Biographical and anthropological essays in honour of Peter Sutton

Julie D. Finlayson, Frances Morphy

Ethnographer and Contrarian
Peter Sutton has been at various times, and sometimes simultaneously, a museum-based anthropologist with a foundational role in raising the profile of Australian Indigenous art, an anthropologist and linguist who has made significant ethnographic, analytical and theoretical contributions to both fields, and to the intersection between them, an expert on native title, and a public intellectual.

In Ethnographer and Contrarian Sutton's colleagues reflect on aspects of his life and work. The book begins with a set of biographical essays that provide an overview of Peter's life and career, including a fascinating account of his early years.
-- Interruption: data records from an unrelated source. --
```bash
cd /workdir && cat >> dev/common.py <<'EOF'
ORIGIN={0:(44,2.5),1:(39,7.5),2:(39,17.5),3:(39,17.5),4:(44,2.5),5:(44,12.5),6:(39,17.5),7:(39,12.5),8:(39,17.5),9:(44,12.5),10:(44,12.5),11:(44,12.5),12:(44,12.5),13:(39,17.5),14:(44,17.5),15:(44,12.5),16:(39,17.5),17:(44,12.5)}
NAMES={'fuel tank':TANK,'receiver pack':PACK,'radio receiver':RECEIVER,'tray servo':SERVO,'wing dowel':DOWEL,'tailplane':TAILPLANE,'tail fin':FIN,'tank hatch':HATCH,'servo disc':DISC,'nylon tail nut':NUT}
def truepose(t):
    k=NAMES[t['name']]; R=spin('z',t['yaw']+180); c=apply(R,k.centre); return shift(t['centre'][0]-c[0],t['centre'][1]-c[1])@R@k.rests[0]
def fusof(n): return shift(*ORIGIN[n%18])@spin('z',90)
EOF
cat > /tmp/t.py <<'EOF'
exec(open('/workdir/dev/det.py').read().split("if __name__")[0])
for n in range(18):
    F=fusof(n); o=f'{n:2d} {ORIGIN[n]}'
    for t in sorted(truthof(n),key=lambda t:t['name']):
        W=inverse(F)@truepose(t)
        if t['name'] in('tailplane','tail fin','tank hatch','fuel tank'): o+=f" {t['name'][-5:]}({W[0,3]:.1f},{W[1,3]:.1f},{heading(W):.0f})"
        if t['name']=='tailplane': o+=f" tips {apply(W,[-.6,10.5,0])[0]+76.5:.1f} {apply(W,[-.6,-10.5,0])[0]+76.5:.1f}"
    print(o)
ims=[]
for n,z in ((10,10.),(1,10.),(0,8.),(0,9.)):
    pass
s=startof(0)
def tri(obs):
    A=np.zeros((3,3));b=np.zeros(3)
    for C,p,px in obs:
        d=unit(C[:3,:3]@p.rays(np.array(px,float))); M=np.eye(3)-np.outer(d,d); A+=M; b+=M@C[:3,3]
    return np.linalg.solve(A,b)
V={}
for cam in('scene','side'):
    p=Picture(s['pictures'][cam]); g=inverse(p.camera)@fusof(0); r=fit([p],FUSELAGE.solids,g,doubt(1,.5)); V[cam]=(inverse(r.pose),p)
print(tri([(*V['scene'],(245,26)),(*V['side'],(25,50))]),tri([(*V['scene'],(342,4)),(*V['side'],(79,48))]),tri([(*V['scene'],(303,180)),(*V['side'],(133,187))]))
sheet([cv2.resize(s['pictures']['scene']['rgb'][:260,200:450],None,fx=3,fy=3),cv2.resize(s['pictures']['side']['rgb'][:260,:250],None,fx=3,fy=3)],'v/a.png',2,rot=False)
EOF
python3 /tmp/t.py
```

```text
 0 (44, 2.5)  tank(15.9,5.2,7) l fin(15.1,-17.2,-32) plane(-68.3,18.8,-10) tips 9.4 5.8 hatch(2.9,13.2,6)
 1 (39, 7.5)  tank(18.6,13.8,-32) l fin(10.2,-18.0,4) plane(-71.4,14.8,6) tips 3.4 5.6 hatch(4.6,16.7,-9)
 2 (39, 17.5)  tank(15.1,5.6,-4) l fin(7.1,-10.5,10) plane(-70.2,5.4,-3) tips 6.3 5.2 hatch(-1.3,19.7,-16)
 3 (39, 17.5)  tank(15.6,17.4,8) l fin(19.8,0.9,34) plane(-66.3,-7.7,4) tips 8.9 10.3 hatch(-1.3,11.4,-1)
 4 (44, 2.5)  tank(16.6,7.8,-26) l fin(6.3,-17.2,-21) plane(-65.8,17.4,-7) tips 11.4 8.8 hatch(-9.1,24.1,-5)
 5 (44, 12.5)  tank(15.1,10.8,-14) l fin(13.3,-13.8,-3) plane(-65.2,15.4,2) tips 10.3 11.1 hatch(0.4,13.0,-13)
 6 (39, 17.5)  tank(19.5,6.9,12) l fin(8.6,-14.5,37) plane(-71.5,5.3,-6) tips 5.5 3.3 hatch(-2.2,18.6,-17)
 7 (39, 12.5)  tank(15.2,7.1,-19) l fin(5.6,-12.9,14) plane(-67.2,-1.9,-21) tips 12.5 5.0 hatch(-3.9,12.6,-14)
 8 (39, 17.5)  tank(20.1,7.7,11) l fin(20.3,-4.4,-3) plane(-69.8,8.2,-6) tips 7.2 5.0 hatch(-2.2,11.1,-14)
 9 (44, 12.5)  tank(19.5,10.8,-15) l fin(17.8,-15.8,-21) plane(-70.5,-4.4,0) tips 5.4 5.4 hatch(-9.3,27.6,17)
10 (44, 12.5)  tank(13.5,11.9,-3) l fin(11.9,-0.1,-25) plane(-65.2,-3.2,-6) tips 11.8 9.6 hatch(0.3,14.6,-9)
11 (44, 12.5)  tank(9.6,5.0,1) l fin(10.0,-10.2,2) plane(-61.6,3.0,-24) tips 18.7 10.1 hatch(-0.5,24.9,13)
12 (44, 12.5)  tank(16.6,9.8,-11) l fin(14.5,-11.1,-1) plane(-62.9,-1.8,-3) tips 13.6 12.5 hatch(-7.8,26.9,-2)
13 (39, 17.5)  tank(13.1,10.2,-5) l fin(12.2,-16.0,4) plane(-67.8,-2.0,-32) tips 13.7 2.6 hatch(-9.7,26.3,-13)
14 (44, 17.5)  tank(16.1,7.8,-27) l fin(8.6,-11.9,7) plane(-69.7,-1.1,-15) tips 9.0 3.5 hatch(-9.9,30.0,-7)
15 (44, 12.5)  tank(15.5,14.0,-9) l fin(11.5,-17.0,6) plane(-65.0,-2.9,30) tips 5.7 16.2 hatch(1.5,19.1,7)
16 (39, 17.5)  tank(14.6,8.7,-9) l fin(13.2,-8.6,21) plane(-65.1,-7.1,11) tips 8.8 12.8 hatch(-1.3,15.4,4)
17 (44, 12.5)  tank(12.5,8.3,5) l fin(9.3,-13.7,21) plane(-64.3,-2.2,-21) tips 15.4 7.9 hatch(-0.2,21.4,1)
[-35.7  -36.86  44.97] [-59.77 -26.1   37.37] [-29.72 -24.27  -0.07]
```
The second section focuses on his debate-changing and controversial book The Politics of Suffering. The essays reflect on the reactions to its original publication, or on its resonances with contributors' own experiences in the field.

The third set of essays address Sutton's ground-breaking analysis of social change and of the transition between 'classical' and 'post-classical' social formations in Aboriginal Australia, and the emergence of 'families of polity'. The volume concludes with a complete bibliography of Sutton's published works.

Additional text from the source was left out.